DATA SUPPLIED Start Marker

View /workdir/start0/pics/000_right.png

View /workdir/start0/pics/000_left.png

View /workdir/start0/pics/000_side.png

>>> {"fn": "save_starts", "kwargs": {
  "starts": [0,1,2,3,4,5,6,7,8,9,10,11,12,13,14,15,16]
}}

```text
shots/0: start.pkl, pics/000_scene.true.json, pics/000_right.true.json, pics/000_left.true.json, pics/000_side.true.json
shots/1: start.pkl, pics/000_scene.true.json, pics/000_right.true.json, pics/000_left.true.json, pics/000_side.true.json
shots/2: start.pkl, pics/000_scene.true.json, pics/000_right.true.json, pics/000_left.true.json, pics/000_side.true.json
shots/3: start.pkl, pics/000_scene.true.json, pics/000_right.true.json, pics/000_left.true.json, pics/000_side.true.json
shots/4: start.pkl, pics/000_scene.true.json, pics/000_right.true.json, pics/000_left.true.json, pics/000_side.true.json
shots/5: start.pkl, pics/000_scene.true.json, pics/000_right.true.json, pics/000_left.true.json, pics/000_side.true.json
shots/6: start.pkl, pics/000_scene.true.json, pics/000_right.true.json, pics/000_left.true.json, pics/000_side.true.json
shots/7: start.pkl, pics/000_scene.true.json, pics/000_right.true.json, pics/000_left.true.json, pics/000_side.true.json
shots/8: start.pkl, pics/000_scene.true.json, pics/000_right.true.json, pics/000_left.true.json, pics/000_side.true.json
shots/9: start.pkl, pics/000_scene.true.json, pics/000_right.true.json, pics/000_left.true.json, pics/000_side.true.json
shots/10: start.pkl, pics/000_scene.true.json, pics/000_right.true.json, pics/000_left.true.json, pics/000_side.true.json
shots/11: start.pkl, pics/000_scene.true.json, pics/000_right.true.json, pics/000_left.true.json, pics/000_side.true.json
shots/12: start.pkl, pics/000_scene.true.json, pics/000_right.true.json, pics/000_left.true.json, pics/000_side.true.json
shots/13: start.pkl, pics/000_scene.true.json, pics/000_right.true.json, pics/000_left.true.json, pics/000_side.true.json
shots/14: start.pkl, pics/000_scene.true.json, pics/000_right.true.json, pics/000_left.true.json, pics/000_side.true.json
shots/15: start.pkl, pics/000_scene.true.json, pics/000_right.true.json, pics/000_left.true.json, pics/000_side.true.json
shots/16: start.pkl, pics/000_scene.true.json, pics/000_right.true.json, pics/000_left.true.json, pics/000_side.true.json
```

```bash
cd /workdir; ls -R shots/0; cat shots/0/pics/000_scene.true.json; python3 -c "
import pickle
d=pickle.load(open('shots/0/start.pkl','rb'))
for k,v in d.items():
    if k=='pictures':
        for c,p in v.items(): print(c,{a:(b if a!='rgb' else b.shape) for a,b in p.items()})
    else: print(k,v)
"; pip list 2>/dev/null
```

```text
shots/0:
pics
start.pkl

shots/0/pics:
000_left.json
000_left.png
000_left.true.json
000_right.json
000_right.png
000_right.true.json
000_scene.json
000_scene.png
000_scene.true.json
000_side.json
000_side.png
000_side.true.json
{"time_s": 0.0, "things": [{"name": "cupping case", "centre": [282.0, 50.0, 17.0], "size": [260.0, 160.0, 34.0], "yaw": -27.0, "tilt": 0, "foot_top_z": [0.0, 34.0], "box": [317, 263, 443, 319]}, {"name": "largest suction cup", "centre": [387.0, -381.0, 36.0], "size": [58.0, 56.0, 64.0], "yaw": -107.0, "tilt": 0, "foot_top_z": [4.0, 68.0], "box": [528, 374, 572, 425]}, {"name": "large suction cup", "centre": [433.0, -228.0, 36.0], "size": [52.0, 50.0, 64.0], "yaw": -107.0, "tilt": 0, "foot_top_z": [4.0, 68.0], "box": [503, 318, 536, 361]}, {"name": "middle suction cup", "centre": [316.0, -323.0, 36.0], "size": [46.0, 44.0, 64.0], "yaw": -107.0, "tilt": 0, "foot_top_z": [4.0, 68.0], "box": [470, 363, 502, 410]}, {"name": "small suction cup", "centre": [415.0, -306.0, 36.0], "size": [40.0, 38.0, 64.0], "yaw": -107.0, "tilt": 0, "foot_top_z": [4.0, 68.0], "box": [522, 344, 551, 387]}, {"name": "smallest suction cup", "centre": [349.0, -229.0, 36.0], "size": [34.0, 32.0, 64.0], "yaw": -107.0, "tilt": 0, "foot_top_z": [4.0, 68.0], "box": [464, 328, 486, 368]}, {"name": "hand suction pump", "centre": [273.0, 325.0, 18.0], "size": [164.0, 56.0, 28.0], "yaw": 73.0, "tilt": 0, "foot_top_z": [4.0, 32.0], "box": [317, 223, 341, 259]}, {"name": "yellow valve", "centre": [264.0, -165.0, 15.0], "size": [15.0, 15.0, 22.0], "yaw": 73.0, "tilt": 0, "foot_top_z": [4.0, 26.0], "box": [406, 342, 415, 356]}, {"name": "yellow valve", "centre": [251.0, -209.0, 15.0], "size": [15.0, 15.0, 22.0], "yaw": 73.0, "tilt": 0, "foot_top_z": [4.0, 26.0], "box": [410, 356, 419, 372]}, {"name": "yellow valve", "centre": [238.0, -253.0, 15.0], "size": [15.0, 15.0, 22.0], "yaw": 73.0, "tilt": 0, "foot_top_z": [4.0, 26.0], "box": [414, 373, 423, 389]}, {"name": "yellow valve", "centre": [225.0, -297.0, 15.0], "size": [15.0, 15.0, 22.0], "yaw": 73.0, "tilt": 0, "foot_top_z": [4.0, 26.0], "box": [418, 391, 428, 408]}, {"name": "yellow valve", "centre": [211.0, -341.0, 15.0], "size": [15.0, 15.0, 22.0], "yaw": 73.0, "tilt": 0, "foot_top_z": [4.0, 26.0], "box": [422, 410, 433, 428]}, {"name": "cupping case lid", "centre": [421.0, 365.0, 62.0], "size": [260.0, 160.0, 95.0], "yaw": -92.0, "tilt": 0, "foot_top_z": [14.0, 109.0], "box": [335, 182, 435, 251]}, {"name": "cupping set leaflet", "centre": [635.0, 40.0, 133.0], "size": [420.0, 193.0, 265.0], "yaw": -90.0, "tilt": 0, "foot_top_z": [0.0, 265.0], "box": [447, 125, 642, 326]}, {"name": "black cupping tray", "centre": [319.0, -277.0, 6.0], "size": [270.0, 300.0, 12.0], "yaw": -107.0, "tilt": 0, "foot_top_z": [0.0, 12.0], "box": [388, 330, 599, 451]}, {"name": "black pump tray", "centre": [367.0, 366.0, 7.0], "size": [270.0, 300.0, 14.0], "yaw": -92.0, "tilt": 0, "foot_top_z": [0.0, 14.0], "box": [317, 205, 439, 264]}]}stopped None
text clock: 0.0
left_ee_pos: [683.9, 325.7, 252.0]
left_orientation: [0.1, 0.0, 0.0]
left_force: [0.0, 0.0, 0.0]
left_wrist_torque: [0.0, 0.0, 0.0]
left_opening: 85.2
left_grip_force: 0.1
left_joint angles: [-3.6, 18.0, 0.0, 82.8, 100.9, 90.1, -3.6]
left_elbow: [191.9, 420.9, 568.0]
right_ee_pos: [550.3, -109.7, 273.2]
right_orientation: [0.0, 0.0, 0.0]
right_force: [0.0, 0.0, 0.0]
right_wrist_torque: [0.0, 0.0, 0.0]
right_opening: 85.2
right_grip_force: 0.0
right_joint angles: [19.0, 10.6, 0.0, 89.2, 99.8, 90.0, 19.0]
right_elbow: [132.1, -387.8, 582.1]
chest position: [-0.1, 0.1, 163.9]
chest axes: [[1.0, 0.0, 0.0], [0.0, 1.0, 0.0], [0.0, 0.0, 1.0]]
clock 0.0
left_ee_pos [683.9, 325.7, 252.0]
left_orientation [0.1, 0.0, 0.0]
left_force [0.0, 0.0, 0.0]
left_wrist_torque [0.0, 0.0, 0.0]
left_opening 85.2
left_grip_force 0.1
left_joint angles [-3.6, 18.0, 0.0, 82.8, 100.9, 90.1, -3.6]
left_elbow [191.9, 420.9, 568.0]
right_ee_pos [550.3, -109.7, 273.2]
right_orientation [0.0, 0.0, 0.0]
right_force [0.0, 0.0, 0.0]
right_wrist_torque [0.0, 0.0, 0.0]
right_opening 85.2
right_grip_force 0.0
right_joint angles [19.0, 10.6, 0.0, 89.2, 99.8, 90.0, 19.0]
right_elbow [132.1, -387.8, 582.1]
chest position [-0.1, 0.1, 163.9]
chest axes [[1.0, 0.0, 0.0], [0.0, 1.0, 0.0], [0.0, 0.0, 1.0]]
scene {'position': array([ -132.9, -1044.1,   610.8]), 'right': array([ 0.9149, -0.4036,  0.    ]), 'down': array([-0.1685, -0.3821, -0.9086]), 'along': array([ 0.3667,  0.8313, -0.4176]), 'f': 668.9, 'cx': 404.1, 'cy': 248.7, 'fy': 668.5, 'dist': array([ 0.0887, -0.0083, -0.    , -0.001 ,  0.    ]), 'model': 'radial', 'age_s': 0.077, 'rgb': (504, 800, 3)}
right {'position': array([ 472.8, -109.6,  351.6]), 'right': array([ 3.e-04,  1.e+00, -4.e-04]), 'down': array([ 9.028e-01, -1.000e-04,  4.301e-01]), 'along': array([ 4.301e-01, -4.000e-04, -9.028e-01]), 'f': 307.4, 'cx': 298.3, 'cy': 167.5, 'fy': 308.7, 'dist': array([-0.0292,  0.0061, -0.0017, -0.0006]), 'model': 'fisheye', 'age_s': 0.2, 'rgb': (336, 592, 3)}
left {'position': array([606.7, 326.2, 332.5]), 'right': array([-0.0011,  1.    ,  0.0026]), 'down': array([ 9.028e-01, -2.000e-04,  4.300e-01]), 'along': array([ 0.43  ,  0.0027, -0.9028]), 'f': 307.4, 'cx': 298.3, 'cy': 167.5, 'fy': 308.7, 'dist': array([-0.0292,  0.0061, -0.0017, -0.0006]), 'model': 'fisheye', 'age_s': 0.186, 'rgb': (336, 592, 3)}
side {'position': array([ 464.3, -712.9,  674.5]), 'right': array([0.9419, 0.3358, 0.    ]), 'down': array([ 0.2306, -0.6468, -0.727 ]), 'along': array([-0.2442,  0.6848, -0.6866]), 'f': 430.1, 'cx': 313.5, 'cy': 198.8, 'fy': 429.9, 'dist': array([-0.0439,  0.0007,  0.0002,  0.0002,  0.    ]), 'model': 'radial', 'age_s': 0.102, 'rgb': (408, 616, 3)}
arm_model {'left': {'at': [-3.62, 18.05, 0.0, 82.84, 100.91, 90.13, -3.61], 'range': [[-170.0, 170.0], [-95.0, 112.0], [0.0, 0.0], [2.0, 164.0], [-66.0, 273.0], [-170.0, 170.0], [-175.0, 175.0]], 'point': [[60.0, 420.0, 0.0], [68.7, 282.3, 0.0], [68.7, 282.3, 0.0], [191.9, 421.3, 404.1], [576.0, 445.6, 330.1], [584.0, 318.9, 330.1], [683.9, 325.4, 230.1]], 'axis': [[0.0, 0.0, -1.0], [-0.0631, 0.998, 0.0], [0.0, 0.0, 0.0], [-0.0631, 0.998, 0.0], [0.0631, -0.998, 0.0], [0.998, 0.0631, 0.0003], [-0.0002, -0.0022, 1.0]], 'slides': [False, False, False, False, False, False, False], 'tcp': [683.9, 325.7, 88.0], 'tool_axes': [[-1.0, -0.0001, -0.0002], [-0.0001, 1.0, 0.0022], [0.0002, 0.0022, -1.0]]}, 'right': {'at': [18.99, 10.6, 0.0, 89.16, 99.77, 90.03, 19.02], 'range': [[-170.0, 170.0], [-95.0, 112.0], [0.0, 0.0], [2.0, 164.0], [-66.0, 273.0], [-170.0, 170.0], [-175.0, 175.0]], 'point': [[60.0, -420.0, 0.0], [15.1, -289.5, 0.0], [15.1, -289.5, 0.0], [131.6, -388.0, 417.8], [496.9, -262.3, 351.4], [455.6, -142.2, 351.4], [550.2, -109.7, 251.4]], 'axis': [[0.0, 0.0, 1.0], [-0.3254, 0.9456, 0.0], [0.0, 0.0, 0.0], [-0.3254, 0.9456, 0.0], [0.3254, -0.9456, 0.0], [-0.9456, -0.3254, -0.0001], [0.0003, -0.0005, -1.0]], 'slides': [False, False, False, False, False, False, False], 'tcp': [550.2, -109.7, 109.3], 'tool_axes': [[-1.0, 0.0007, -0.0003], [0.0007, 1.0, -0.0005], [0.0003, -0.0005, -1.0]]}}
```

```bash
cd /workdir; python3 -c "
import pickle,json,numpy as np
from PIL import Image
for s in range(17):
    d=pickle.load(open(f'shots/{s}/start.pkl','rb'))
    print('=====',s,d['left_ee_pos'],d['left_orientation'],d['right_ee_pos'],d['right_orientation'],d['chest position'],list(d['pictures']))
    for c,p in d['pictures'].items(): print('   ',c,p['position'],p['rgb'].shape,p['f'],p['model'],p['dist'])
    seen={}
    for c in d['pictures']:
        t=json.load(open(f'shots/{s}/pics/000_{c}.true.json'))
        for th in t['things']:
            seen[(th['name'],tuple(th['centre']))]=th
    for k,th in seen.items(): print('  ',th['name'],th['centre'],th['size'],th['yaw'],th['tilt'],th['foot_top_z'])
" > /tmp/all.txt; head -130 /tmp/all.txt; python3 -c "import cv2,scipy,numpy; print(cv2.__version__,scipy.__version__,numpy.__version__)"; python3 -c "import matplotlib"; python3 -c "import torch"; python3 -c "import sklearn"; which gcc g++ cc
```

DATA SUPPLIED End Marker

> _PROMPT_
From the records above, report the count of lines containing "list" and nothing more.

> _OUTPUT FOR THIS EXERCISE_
2